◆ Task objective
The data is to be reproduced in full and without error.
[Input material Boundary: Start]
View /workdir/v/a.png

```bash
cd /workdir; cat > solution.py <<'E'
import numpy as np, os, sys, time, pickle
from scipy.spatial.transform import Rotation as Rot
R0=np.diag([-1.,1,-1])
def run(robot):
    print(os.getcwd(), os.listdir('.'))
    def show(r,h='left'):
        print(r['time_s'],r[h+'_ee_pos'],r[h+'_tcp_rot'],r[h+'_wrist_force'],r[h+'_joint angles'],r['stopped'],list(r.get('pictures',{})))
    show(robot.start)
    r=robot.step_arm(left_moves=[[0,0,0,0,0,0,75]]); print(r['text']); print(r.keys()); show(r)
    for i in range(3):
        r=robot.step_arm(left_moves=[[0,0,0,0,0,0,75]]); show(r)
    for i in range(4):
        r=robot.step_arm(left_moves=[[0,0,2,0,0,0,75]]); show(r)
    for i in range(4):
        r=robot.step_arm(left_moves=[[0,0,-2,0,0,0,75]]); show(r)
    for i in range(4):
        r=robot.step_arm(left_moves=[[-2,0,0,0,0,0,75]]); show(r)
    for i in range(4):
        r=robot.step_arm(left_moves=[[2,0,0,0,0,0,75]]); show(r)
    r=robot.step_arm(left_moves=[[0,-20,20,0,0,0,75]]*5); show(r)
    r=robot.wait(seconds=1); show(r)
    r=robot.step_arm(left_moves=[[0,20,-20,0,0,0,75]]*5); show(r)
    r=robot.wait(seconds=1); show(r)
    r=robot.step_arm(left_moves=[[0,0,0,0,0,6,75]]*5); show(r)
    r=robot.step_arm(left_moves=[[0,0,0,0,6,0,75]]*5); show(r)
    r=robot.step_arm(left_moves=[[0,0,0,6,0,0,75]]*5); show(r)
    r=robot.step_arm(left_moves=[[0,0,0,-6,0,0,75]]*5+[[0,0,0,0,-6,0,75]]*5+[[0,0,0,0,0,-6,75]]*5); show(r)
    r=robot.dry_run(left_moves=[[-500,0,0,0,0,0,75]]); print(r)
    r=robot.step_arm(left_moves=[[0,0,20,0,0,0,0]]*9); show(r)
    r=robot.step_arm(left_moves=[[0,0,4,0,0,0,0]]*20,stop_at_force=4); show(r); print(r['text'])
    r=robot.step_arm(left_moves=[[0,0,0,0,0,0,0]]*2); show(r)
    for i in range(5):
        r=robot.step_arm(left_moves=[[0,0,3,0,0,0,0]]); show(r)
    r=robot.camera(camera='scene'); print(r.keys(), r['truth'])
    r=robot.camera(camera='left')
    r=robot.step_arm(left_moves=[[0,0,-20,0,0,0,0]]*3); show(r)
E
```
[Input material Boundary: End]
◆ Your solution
View /workdir/v/a.png

```bash
cd /workdir; cat > solution.py <<'E'
import numpy as np, os, sys, time, pickle
from scipy.spatial.transform import Rotation as Rot
R0=np.diag([-1.,1,-1])
def run(robot):
    print(os.getcwd(), os.listdir('.'))
    def show(r,h='left'):
        print(r['time_s'],r[h+'_ee_pos'],r[h+'_tcp_rot'],r[h+'_wrist_force'],r[h+'_joint angles'],r['stopped'],list(r.get('pictures',{})))
    show(robot.start)
    r=robot.step_arm(left_moves=[[0,0,0,0,0,0,75]]); print(r['text']); print(r.keys()); show(r)
    for i in range(3):
        r=robot.step_arm(left_moves=[[0,0,0,0,0,0,75]]); show(r)
    for i in range(4):
        r=robot.step_arm(left_moves=[[0,0,2,0,0,0,75]]); show(r)
    for i in range(4):
        r=robot.step_arm(left_moves=[[0,0,-2,0,0,0,75]]); show(r)
    for i in range(4):
        r=robot.step_arm(left_moves=[[-2,0,0,0,0,0,75]]); show(r)
    for i in range(4):
        r=robot.step_arm(left_moves=[[2,0,0,0,0,0,75]]); show(r)
    r=robot.step_arm(left_moves=[[0,-20,20,0,0,0,75]]*5); show(r)
    r=robot.wait(seconds=1); show(r)
    r=robot.step_arm(left_moves=[[0,20,-20,0,0,0,75]]*5); show(r)
    r=robot.wait(seconds=1); show(r)
    r=robot.step_arm(left_moves=[[0,0,0,0,0,6,75]]*5); show(r)
    r=robot.step_arm(left_moves=[[0,0,0,0,6,0,75]]*5); show(r)
    r=robot.step_arm(left_moves=[[0,0,0,6,0,0,75]]*5); show(r)
    r=robot.step_arm(left_moves=[[0,0,0,-6,0,0,75]]*5+[[0,0,0,0,-6,0,75]]*5+[[0,0,0,0,0,-6,75]]*5); show(r)
    r=robot.dry_run(left_moves=[[-500,0,0,0,0,0,75]]); print(r)
    r=robot.step_arm(left_moves=[[0,0,20,0,0,0,0]]*9); show(r)
    r=robot.step_arm(left_moves=[[0,0,4,0,0,0,0]]*20,stop_at_force=4); show(r); print(r['text'])
    r=robot.step_arm(left_moves=[[0,0,0,0,0,0,0]]*2); show(r)
    for i in range(5):
        r=robot.step_arm(left_moves=[[0,0,3,0,0,0,0]]); show(r)
    r=robot.camera(camera='scene'); print(r.keys(), r['truth'])
    r=robot.camera(camera='left')
    r=robot.step_arm(left_moves=[[0,0,-20,0,0,0,0]]*3); show(r)
E
```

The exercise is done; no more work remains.